Moong dal ( Paasi paruppu) payasam

Saturday, September 6, 2014 0 comments
Moong dal payasam is my favorite payasam. It is done on most of the auspicious occasions. This payasam has the creamy goodness of moong dal, jaggery and coconut milk. As opposed to other payasam which uses sugar, this is one payasam prepared with jaggery and hence can be had guilt free.


Ingredients
1 cup moong dal
1/2-3/4 cup broken jaggery (adjust to sweetness)
1 cup milk (for pressure cooking moong dal)
1/3 cup thick coconut milk
1 cup warm milk/ thin coconut milk/ water later to dilute payasam (optional) ( add more or less according to need)
1/4 ts cardamom powder
1 tbs ghee
Few cashew nuts and raisins

Preparation

- Extract thick coconut milk from 2-3 slices of coconut. If needed extract thin coconut milk also. 
- Place broken jaggery in a kadai and add just enough water to immerse them. Allow jaggery to melt completely.

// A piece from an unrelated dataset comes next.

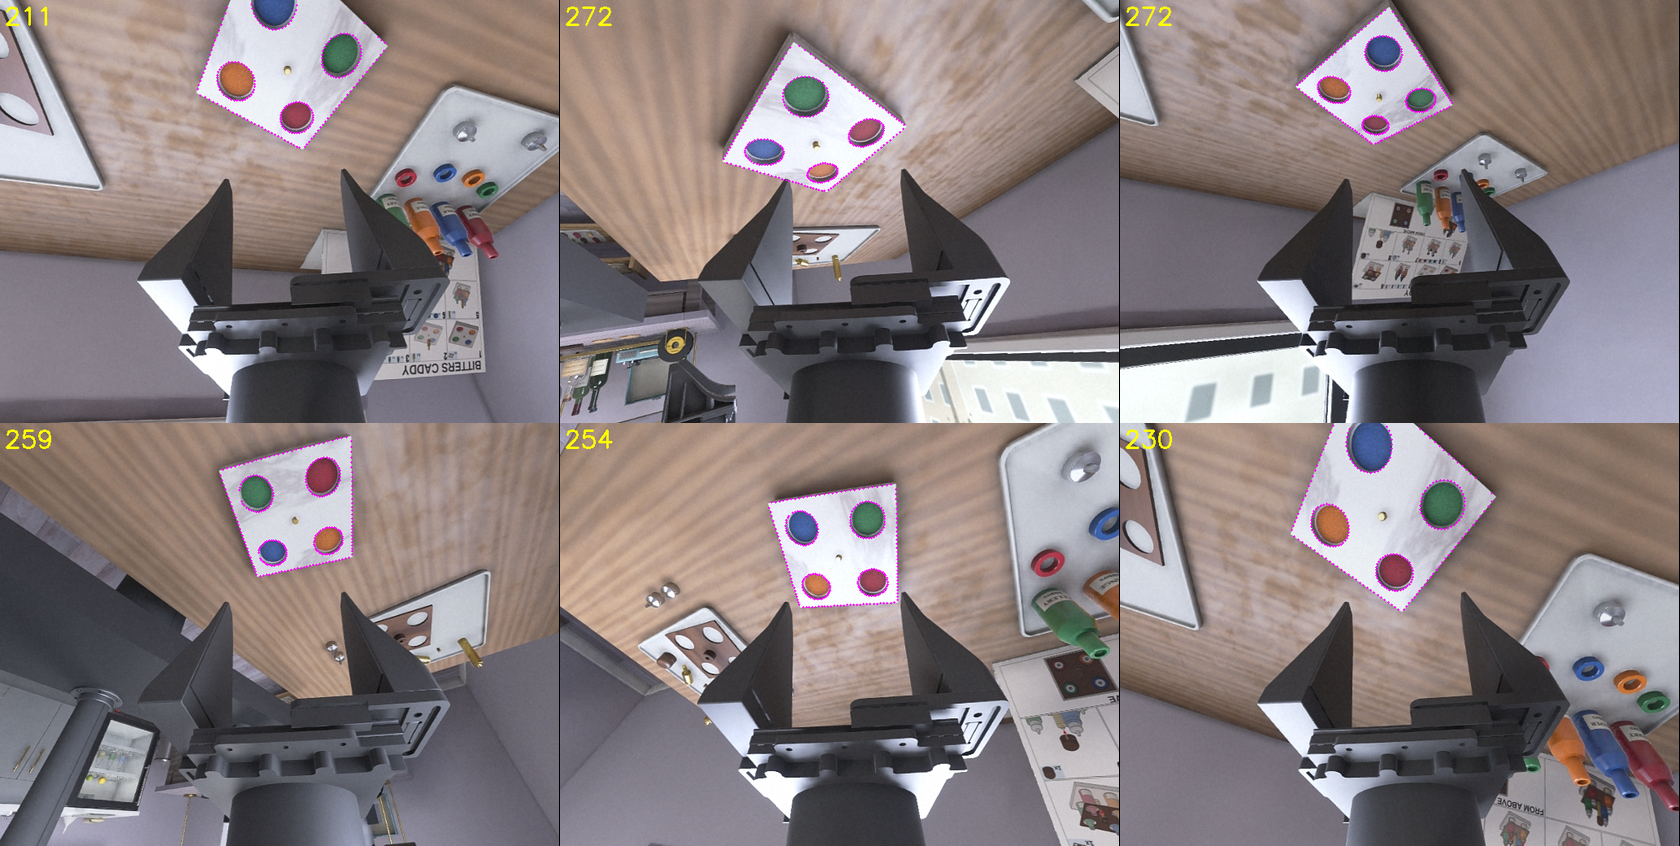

Strain the jaggery liquid into a cup to remove impurities if any.
- Dry roast moong dal in a kadai on a very low flame until they change color and turn aromatic.
- Roast cashew nuts and raisins in ghee. 
- Pressure cook moong dal with milk for 1 whistle on high flame and another whistle in simmer. Don't pressure cook too much. Moong dal should appear split and also retain its wholeness. It should not be fully mushy. 
- Mash the cooked moong dal a little. Add jaggery liquid. Give a good mix. Now you may add more warm milk/ thin coconut milk/ water to dilute the payasam according to need. Give it one boil.
- Finally add cardamom powder, roasted nuts and raisins.
- Switch off stove and add thick coconut milk. Mix well. Serve it hot or cold. 
- The payasam may thicken after it cools down. So it is better to prepare payasam in a semi thin consistency.